Tropisme pour les secteurs stratégiques
L’innovation est un axe fort et transversal de l’activité en France. Les investissements dans ce domaine ont atteint 3,9 Mds€ l’an dernier. Dans l’industrie des semi-conducteurs, essentielle au renforcement de l’autonomie stratégique européenne dans un secteur où elle reste trop dépendante des approvisionnements étrangers, la BEI a soutenu à hauteur de 750 M€ Global Foundries. Cet investissement contribuera au financement de sa giga-usine de Crolles (Isère), qui produira à grande échelle des puces FDSOI nécessitant une moindre consommation d’énergie et qui sont utilisées dans de nombreux secteurs parmi lesquels l’automobile, l’Internet des objets (IoT) et les appareils mobiles. La BEI a poursuivi ses investissements dans le secteur de la santé et des sciences du vivant avec le financement de quatre medtechs en 2023 pour un total de 95 M€ : Germitec (technologies de désinfection de sondes médicales par rayonnement ultraviolet), Safeheal (traitement post-opératoire du cancer du côlon), ainsi que Quantum Surgical et Wandercraft citées plus haut.
Montrer patte verte
Outre le soutien des start-up innovantes, la BEI a fléché une large part de ses financements vers les entreprises vertes. Avec 64 % de son volume de prêts dédiés à l’action climatique et environnementale, la France est en 2023 le premier pays bénéficiaire des financements de la BEI dans ce domaine.
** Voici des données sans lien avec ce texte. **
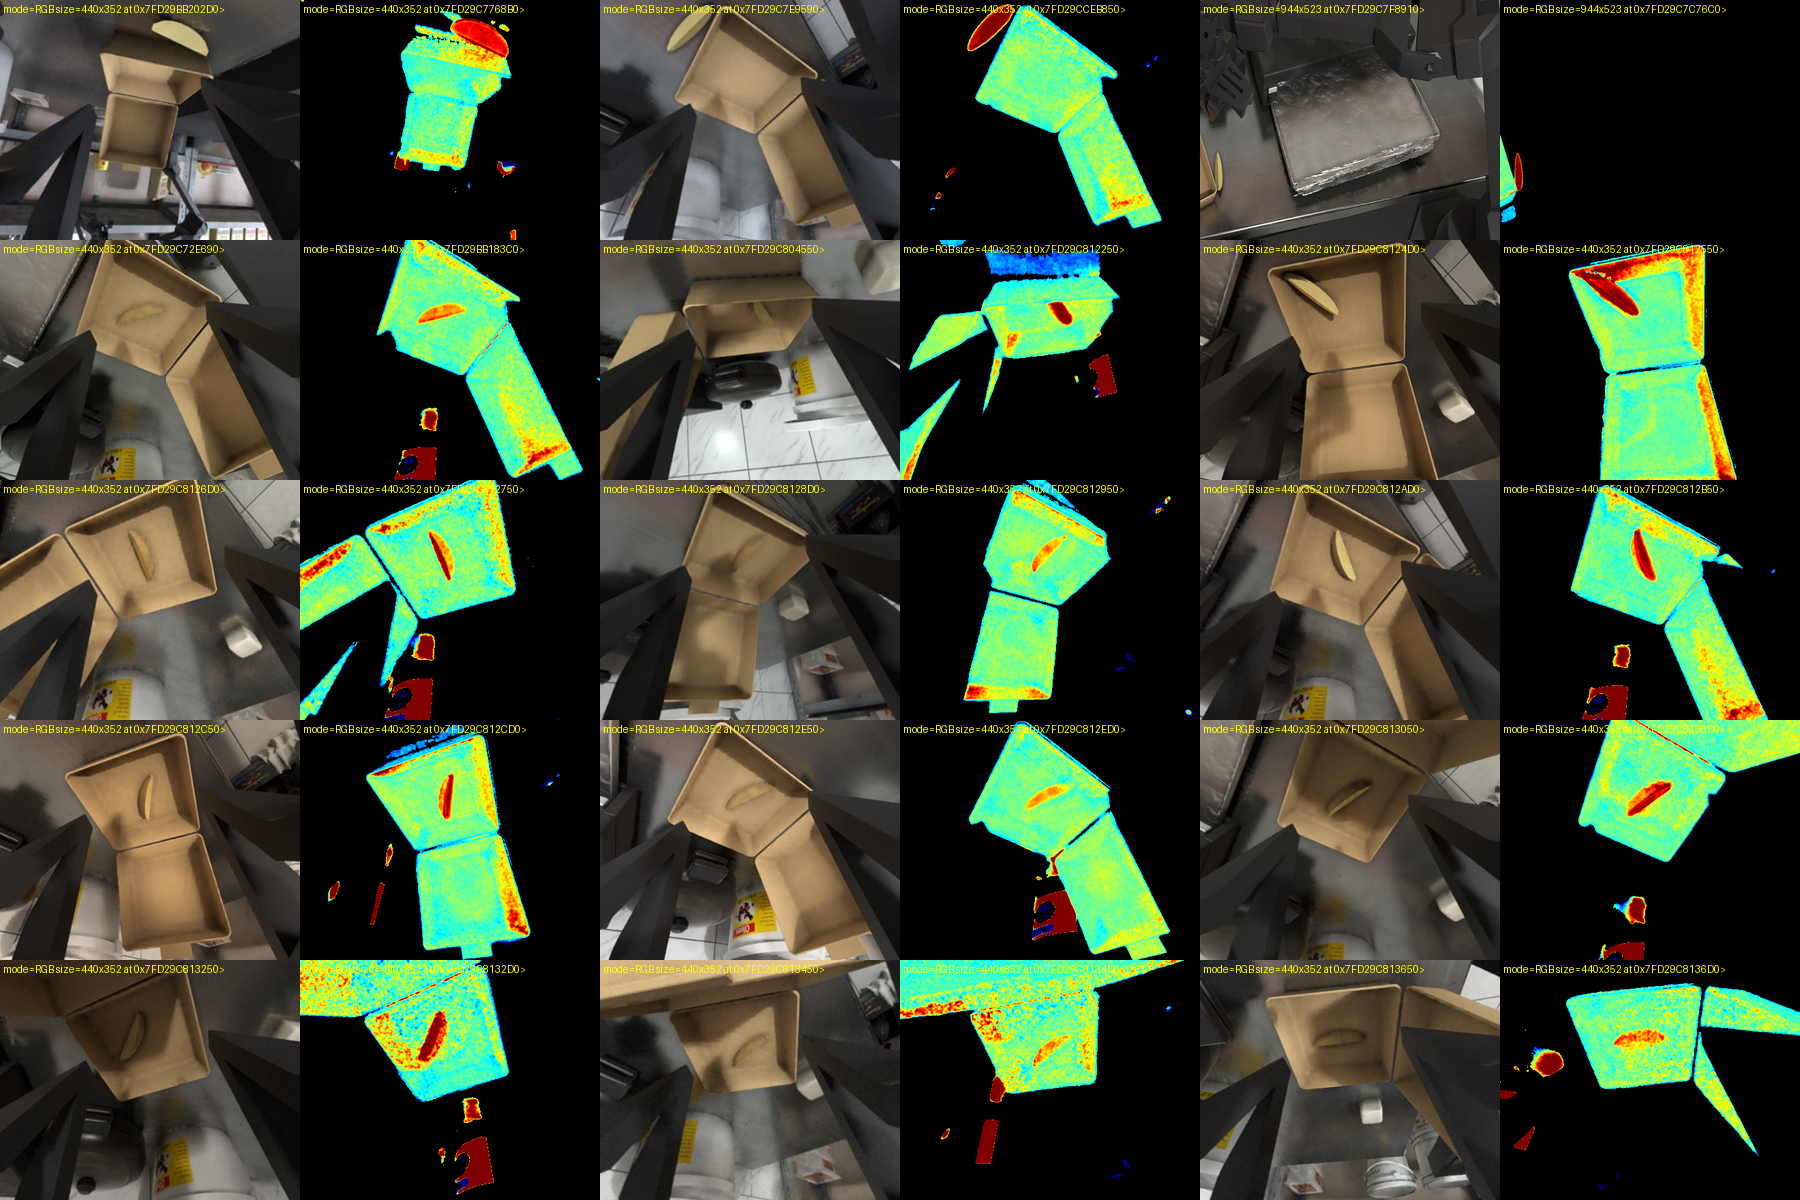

Cela s’est traduit par un investissement global de 6,9 Mds€ en faveur des énergies renouvelables, des mobilités propres et de l’efficacité énergétique. En 2023, la banque a investi 3,9 Mds€ en France dans le cadre de REPowerEU, une initiative européenne visant à réduire la dépendance de l’Europe à l’égard des combustibles fossiles et à accélérer la transition écologique. Parmi les projets emblématiques financés dans l’action climatique, 2023 a été marquée par plusieurs opérations réalisées dans le cadre du programme de soutien à l’investissement européen InvestEU visant à mobiliser d’ici à 2027 plus de 372 Mds€ de financements publics et privés dans toute l’Europe : 450 M€ de prêt pour le financement de la giga-usine de batteries électriques automobiles d’AESC à Douai ; 250 M€ à l’énergéticien Soregies en faveur des énergies renouvelables et de la modernisation de ses réseaux de distribution. La BEI a participé à hauteur de 150 M€ à la première émission d’obligations vertes de l’équipementier automobile Valeo et a investi 442 M€ pour développer de nouveaux réseaux de chaleur et de froid d’Engie dans 16 sites en France.